Detection of chondrogenic marker using indirect immunofluorescence staining

The presence of type II collagen, a typical marker of chondrogenic differentiation, was confirmed using indirect immunofluorescence staining on days 7, 14, 21, and 28. Samples were fixed with 4 % formaldehyde for 10 min, washed with PBS and incubated in 3% FBS in PBS/0.1% Triton for 30 min at room temperature. A primary monoclonal antibody against type II procollagen, clone II-II6B3 was obtained from the Developmental Studies Hybridoma Bank, created by the NICHD of the NIH and maintained at the Department of Biology, University of Iowa, Iowa City, IA 52242. (dilution 1:20) and incubated overnight at 2-8°C. After three washes with PBS/0.05% Tween, the samples were incubated with the secondary antibody, Alexa Fluor 488 conjugated anti-mouse antibody, for 45 min. Subsequently, a solution of PI was added for 10 min (5 μg/mL in PBS) for the visualization of the cells’ nuclei. The samples were washed three-times washed in PBS/0.05% Tween again and were then examined with a ZEISS LSM 5 DUO confocal microscope (Alexa Fluor 488: λexc= 488 nm, λem = 505–550 nm PI: λexc= 561 nm, λem= 630–700 nm)

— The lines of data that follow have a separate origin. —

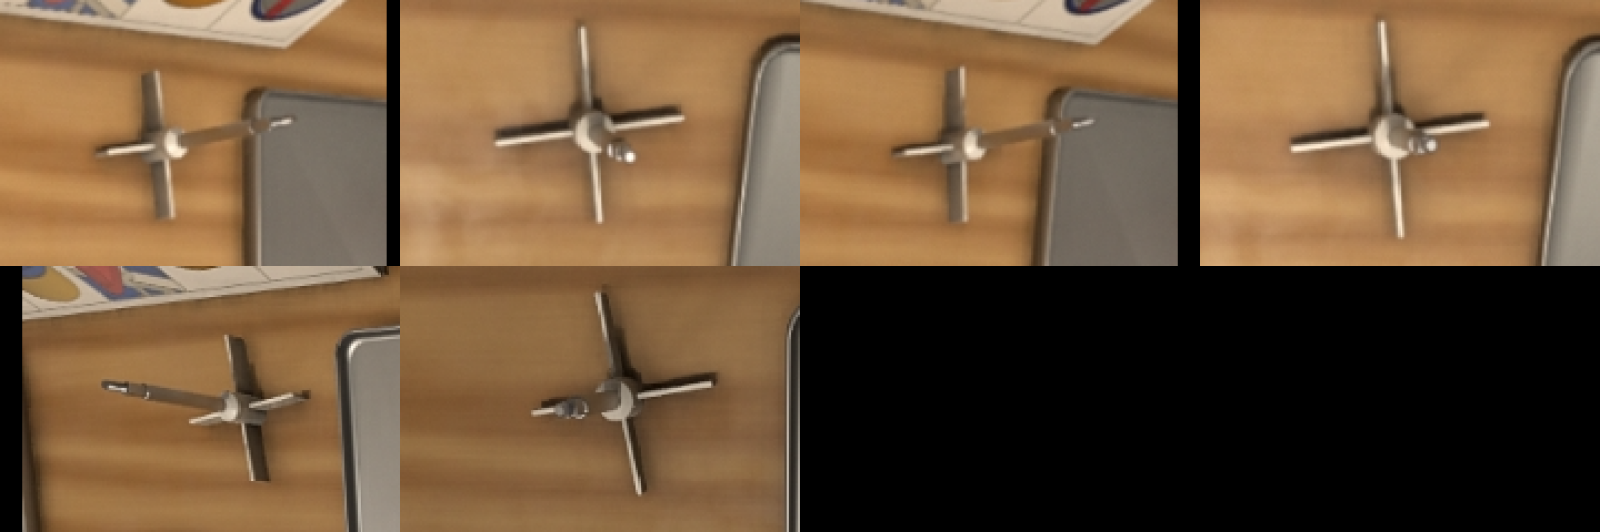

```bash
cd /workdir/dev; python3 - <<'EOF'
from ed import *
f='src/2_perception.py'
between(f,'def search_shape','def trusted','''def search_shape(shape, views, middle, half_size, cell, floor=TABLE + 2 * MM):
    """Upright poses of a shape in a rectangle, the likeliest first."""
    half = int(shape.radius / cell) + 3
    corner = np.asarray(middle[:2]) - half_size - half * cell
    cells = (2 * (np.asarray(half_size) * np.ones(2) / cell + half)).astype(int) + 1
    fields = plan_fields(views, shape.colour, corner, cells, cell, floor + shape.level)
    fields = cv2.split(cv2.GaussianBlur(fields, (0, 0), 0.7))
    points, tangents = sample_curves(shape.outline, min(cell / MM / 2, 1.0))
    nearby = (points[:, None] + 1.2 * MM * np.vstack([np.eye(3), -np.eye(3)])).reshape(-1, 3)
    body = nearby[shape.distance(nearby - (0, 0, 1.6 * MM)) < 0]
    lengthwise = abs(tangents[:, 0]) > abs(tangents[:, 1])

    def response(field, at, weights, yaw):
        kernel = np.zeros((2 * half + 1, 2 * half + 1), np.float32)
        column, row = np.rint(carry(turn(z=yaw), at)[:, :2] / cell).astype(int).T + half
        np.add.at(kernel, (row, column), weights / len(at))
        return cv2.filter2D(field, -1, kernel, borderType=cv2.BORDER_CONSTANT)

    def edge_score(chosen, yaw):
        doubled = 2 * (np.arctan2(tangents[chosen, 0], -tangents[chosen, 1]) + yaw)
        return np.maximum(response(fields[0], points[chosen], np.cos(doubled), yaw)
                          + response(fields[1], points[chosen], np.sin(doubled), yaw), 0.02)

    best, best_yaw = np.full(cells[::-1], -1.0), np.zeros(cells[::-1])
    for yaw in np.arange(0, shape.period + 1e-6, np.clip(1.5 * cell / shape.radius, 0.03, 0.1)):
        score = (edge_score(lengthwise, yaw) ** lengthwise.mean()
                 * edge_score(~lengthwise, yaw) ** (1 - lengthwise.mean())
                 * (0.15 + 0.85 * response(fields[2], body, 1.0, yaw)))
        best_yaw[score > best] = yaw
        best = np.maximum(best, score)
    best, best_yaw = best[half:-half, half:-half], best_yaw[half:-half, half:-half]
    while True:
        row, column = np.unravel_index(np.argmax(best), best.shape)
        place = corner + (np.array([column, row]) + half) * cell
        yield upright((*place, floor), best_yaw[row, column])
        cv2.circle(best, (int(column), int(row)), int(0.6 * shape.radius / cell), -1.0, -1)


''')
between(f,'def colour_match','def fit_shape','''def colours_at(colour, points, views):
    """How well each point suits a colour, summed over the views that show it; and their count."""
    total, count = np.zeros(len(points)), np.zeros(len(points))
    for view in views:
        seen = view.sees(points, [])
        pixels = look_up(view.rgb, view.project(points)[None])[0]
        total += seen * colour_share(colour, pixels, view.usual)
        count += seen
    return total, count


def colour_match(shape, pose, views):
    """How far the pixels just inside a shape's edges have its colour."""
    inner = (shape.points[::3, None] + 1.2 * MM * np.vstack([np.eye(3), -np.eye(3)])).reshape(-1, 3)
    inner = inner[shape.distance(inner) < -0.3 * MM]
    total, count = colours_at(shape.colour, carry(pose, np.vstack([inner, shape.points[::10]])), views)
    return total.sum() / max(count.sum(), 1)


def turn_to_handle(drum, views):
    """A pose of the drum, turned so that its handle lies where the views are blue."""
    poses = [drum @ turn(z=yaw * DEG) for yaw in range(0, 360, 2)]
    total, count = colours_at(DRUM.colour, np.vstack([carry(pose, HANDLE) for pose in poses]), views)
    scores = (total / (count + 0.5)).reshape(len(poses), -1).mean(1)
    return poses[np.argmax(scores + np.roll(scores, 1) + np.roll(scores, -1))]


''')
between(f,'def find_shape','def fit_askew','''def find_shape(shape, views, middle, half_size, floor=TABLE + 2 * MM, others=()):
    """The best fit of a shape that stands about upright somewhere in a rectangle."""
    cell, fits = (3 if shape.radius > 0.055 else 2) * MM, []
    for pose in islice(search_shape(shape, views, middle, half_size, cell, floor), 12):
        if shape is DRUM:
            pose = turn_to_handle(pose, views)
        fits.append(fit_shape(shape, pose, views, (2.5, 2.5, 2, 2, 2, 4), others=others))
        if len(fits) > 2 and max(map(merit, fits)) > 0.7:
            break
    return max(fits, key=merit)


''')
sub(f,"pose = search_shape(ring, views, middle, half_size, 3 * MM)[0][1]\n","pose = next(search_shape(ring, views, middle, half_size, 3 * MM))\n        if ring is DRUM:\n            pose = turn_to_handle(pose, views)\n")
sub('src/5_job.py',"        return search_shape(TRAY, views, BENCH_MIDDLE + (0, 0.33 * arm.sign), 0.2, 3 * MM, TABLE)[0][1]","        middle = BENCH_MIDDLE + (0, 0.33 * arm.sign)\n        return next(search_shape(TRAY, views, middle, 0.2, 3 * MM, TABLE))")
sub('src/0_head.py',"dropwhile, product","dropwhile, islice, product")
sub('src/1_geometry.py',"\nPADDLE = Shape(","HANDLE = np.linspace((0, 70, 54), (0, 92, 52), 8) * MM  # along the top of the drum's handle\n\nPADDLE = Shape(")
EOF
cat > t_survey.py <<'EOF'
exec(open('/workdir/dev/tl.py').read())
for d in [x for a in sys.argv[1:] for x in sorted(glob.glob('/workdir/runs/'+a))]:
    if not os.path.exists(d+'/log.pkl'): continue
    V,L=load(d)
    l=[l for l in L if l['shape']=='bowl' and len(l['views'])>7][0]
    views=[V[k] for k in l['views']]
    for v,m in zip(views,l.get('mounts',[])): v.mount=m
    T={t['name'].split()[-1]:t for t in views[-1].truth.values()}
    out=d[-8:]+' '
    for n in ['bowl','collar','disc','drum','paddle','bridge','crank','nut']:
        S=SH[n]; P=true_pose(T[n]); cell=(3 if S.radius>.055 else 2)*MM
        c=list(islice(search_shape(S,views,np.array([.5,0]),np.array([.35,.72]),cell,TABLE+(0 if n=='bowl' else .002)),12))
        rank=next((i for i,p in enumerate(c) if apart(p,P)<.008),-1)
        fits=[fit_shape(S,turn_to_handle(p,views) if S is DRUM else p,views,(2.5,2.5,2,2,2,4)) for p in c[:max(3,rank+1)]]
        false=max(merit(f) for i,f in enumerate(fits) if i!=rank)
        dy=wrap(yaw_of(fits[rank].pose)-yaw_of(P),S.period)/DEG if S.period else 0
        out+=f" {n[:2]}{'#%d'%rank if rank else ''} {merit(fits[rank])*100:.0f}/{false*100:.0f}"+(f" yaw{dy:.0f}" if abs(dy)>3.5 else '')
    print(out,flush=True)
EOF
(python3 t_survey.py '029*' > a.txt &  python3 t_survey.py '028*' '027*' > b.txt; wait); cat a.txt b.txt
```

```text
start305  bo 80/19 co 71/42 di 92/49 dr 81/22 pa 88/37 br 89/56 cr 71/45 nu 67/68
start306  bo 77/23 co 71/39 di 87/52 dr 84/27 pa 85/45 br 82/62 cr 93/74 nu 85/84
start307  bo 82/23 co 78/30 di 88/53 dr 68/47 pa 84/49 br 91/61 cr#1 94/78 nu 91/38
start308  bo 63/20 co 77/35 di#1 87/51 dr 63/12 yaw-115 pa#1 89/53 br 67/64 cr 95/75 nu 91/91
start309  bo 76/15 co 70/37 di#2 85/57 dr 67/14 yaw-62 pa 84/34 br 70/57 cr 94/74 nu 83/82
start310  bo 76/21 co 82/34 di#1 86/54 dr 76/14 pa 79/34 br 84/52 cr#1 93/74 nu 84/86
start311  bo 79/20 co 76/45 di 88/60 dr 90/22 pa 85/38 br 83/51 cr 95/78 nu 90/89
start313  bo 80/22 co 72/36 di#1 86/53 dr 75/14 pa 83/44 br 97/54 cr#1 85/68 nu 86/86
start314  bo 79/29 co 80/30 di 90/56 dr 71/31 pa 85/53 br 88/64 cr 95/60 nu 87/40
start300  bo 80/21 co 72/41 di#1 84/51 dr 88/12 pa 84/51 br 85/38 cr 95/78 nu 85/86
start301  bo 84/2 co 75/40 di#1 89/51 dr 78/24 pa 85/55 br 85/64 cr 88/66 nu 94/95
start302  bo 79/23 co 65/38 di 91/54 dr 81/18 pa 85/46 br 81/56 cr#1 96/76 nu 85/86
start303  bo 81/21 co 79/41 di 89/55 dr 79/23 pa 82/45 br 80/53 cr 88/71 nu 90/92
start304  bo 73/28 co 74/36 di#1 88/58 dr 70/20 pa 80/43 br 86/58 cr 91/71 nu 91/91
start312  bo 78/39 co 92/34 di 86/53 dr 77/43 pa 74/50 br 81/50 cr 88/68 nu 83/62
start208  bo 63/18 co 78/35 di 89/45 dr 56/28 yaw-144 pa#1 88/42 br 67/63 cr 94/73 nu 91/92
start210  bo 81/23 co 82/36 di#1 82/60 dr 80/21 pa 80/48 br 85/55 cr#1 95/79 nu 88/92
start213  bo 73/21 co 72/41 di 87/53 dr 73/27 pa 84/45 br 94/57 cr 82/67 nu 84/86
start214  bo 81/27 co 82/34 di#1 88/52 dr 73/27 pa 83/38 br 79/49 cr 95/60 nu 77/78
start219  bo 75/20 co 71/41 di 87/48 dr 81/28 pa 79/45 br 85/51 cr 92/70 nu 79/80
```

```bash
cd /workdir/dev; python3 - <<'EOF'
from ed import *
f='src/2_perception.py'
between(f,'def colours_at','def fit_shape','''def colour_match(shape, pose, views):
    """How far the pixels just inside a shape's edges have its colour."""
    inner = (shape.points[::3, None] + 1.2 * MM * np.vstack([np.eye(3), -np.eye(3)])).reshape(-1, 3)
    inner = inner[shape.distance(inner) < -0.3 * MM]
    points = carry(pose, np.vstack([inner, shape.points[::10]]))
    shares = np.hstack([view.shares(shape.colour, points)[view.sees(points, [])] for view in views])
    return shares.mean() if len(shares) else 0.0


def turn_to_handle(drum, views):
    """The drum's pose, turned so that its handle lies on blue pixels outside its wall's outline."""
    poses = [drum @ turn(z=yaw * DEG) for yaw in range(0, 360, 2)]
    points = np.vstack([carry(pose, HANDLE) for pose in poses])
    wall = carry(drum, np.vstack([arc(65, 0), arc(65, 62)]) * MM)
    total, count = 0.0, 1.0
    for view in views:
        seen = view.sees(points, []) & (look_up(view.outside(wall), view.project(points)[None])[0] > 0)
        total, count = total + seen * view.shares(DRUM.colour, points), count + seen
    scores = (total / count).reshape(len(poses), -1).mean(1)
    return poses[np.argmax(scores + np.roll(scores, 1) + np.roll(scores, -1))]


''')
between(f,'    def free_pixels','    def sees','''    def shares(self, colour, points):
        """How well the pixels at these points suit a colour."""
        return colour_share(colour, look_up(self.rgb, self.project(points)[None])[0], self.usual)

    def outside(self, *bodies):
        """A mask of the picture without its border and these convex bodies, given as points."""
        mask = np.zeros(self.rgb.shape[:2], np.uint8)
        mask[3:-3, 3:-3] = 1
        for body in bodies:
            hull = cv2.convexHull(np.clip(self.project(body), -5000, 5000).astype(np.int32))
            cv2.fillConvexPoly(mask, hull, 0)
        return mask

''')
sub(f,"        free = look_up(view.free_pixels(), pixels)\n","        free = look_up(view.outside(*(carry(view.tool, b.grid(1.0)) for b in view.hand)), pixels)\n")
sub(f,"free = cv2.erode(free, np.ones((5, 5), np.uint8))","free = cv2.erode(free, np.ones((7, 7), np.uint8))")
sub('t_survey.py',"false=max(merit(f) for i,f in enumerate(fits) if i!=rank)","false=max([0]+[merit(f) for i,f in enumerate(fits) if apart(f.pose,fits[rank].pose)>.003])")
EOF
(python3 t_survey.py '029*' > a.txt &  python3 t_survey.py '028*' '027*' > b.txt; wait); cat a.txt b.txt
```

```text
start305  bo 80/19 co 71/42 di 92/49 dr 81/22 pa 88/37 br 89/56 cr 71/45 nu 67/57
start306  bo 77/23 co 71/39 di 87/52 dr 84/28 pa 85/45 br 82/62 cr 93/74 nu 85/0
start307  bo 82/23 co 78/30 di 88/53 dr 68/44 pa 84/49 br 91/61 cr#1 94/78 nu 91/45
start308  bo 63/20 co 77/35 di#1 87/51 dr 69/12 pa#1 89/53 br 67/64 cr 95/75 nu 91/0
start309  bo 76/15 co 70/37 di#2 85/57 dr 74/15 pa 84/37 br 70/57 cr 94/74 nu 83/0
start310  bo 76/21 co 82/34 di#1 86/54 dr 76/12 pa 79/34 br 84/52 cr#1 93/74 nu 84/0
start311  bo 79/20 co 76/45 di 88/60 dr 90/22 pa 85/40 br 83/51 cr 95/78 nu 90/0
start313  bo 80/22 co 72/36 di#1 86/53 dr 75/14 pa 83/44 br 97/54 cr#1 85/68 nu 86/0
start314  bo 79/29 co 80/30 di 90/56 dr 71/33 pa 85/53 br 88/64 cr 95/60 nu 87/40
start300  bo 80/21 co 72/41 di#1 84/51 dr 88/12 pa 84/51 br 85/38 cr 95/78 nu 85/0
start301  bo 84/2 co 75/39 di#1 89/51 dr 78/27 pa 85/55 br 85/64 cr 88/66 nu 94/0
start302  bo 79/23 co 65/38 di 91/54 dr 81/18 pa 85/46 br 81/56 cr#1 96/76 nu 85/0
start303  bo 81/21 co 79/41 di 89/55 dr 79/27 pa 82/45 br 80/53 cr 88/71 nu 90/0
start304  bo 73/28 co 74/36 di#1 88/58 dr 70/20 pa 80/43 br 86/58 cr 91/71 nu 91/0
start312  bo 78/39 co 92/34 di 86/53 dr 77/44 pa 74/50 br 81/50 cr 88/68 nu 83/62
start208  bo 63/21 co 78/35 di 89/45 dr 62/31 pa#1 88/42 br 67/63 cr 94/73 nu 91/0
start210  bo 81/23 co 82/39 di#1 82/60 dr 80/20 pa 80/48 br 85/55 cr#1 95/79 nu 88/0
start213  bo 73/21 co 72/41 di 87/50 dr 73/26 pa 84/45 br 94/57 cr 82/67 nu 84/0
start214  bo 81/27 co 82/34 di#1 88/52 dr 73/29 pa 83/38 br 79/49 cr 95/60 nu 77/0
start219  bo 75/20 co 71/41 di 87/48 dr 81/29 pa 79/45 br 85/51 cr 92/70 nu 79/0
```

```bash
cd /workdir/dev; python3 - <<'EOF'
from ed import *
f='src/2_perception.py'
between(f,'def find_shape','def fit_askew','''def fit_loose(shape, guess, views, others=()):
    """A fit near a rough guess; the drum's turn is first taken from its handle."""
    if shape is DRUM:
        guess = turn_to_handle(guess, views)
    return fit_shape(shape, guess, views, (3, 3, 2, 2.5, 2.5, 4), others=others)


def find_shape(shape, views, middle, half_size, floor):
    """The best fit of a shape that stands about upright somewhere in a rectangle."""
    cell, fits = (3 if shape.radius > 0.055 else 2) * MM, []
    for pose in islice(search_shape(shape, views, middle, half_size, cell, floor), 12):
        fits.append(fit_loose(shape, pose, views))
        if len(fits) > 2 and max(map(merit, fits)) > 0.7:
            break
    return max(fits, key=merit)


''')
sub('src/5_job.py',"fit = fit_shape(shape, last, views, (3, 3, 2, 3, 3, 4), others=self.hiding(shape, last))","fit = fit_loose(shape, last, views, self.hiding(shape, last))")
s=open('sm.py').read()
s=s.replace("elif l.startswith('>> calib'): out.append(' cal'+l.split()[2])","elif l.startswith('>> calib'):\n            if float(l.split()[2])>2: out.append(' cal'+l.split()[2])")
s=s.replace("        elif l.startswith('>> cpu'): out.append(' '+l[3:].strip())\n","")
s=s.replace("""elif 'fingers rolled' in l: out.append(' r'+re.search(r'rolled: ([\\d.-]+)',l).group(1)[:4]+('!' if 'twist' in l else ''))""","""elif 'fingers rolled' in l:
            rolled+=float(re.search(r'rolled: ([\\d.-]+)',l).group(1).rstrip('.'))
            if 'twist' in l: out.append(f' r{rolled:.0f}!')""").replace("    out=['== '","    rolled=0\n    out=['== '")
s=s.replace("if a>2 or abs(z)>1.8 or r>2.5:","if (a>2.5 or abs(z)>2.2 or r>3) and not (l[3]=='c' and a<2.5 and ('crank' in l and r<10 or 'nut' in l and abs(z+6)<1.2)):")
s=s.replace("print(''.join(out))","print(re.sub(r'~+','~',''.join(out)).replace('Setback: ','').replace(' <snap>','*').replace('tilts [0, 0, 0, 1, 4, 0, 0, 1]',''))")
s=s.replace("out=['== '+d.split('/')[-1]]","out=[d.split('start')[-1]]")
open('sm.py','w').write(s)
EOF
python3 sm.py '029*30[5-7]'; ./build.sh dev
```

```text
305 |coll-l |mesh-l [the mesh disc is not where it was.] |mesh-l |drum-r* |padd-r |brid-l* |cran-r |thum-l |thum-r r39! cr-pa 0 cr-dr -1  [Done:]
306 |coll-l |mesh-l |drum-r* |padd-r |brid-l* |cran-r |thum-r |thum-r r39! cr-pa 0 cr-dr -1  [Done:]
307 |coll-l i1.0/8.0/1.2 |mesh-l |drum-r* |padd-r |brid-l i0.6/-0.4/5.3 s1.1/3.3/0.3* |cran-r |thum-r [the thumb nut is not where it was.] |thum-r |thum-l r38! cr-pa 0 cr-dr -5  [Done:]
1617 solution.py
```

Quantification of selected growth factors released from platelets

To observe distribution of growth factors released from platelets, the sandwich enzyme-linked immunosorbent assay (ELISA) was used. Platelets in concentration 900×109/L were lysate using 3 freeze-melt cycles (-80°C and 37°C) and subsequently centrifuged 4120 rpm for 10 min to remove cell membranes. SDF-1α and bFGF were determined according to the guidelines (Peprotech). P-Selectin, EGF, HGF, KGF, IGF-1, TGF-β, Thrombospondin and VEGF were quantified according to the manufacturer’s instructions (DuoSet ®, R&D Systems, MN, USA). Briefly, the protein-captured antibodies were precoated onto 96-well plates overnight and then blocked by 100 µl blocked buffer and washed 3× with wash solution. Subsequently, 100 μl of sample or standard were added to each of the wells in triplicate, the plates were incubated for 2 h, and washed twice with wash solution. Next, 100 μl of biotinylated primary antibodies was added and the plates were incubated for 2 h. The plates were washed twice with wash solution, each well was incubated with 100 μl streptavidin-conjugated horseradish peroxidase (20 min, 4°C), and again washed third with wash solution. The antigen-antibody complex was detected by colorimetric reactions initiated by the addition of 100 μl of tetramethylbenzidine substrate solution (R&D Systems) to each well, and the reaction was stopped after 20 min with 50 μl of 1N H2SO4. The absorbance of the samples was measured at 450 nm with the Biotek Synergy H1 ELISA reader, and the concentration of proteins was determined by an eight-point calibration curve.